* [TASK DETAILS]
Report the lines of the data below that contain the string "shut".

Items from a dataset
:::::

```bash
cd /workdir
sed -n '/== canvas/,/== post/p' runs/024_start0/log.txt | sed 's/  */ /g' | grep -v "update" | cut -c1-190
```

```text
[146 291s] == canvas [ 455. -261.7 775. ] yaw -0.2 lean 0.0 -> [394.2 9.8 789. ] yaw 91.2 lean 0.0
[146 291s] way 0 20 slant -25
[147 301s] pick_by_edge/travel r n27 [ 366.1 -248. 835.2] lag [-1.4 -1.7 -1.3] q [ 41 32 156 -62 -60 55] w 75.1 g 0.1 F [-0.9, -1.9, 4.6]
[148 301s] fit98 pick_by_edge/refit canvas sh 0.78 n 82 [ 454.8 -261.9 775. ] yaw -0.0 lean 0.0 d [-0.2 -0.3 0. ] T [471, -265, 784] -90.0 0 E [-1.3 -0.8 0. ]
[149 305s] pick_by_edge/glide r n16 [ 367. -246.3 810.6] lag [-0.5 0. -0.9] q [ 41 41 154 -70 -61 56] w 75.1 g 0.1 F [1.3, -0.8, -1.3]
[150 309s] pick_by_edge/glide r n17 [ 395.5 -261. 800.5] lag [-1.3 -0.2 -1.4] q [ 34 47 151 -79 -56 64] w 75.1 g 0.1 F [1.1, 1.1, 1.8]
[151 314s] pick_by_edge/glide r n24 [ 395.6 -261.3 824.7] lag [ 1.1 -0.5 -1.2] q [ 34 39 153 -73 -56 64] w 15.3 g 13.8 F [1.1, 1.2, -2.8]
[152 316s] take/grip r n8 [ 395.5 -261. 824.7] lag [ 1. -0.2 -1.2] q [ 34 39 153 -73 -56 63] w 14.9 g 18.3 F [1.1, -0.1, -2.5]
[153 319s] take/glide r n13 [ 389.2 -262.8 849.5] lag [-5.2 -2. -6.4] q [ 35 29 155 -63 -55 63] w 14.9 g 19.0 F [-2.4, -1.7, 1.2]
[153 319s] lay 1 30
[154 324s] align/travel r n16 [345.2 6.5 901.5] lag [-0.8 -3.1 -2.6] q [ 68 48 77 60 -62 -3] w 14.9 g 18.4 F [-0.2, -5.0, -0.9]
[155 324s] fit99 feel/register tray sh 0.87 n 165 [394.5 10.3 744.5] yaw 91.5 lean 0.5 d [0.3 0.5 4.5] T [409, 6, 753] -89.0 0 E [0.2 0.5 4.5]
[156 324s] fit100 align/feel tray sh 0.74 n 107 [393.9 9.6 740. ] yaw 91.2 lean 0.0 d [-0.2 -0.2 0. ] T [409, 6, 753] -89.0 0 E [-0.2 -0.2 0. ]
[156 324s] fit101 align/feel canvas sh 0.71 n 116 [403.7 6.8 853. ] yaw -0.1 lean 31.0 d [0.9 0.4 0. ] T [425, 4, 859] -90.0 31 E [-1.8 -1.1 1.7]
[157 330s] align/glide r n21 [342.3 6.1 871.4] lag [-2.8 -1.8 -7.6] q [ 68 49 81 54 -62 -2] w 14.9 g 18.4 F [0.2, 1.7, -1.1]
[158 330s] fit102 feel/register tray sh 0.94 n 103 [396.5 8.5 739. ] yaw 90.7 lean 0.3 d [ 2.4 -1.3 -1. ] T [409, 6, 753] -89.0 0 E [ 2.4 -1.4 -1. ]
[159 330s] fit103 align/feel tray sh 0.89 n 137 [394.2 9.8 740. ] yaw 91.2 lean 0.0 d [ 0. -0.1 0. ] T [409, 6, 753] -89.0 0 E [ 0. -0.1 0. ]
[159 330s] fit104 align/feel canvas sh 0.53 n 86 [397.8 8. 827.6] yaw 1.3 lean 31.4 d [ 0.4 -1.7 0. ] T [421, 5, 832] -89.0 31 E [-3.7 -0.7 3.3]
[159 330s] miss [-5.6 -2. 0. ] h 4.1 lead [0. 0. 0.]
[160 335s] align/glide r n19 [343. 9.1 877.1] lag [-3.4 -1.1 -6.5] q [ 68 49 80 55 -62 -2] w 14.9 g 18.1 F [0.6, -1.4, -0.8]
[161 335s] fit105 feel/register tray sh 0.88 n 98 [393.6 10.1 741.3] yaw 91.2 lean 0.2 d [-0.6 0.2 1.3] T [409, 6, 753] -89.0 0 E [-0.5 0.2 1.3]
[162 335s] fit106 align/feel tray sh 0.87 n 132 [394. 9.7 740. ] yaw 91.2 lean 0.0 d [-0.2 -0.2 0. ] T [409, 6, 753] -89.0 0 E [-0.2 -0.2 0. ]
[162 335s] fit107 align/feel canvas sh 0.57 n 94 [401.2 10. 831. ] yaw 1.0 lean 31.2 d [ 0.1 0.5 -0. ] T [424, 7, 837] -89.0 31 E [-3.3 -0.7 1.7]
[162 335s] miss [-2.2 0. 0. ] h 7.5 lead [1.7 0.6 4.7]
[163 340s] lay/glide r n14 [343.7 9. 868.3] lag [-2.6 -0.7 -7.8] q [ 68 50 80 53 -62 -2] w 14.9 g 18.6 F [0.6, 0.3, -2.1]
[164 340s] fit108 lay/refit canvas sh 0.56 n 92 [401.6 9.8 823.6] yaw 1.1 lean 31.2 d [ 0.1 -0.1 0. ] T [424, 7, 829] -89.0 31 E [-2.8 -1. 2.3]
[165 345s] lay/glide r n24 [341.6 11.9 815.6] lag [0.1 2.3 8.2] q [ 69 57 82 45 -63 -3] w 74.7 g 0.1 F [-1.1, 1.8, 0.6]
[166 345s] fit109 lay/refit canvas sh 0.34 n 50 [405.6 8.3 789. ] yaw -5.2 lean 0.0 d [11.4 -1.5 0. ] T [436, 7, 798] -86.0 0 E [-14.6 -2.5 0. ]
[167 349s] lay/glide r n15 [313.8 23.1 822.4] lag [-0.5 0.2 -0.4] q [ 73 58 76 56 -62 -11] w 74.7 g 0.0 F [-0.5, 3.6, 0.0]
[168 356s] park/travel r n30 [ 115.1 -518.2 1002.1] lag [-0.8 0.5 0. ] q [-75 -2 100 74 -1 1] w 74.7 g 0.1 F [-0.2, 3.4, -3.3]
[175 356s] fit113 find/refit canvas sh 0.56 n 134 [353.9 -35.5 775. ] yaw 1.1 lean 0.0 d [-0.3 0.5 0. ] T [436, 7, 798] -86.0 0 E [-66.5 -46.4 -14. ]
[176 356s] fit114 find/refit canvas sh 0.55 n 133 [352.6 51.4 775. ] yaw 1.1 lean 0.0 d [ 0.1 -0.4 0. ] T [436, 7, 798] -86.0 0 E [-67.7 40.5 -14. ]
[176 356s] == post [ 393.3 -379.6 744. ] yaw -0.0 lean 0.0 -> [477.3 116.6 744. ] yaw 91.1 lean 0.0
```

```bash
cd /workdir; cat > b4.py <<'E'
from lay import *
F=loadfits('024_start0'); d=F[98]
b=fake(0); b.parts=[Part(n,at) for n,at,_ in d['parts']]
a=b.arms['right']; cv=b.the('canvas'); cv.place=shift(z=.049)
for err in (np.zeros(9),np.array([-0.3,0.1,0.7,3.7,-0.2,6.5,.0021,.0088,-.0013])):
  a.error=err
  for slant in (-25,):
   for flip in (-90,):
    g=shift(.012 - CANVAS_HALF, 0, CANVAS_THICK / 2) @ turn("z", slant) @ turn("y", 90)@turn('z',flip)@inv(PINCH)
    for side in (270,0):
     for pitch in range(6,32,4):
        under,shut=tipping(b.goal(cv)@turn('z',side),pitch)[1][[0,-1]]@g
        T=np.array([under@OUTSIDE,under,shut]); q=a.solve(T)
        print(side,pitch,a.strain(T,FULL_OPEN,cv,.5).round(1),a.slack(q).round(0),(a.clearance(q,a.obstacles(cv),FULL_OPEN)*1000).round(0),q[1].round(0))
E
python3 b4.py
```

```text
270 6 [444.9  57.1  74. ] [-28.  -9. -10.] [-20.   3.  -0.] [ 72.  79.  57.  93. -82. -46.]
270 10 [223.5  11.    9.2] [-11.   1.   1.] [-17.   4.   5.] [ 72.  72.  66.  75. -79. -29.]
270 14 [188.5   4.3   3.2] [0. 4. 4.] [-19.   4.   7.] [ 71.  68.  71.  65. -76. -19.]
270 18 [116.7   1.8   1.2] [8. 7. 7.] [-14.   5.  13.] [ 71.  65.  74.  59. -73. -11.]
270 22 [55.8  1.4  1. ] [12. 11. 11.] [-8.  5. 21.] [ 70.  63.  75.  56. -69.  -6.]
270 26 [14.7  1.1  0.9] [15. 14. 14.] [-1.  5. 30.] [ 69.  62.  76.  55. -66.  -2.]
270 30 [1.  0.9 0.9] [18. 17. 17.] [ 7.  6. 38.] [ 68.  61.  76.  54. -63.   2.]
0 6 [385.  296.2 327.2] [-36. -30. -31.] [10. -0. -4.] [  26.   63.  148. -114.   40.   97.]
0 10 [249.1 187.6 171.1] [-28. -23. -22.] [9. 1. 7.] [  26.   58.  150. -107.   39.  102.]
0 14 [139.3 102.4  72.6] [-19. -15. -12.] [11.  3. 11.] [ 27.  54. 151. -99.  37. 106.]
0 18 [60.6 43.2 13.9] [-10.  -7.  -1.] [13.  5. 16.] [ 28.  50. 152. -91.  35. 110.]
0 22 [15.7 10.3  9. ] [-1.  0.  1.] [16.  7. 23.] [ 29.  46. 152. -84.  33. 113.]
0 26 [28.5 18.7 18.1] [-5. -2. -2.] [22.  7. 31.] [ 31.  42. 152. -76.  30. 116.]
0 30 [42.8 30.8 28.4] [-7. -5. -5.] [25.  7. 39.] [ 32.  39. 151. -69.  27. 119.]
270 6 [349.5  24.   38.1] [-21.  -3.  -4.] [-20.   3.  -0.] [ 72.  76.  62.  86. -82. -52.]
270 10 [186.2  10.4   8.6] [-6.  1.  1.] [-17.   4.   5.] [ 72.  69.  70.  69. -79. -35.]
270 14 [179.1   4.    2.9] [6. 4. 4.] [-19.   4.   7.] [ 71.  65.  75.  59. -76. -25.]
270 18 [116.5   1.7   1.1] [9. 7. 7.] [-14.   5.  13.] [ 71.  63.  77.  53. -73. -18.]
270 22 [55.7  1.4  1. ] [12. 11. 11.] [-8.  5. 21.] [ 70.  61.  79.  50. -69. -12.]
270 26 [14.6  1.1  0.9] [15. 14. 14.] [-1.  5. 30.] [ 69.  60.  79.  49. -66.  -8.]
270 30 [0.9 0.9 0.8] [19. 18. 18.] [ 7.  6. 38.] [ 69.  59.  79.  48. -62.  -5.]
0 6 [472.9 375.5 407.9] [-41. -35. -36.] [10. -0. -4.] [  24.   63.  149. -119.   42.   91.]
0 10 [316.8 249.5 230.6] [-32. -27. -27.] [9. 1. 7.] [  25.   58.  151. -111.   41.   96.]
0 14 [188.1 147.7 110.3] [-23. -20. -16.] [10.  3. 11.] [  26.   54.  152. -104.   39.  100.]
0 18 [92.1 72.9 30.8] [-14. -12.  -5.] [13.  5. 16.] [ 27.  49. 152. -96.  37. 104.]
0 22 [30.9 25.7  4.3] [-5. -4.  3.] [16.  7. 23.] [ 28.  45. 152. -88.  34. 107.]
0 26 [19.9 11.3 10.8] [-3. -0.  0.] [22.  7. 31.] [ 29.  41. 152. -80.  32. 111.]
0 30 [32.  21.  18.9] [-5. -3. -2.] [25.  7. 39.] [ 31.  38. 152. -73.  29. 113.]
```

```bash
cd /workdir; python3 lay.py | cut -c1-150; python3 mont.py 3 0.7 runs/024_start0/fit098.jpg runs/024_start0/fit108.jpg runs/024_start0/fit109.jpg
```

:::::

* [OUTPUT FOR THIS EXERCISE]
        under,shut=tipping(b.goal(cv)@turn('z',side),pitch)[1][[0,-1]]@g
        T=np.array([under@OUTSIDE,under,shut]); q=a.solve(T)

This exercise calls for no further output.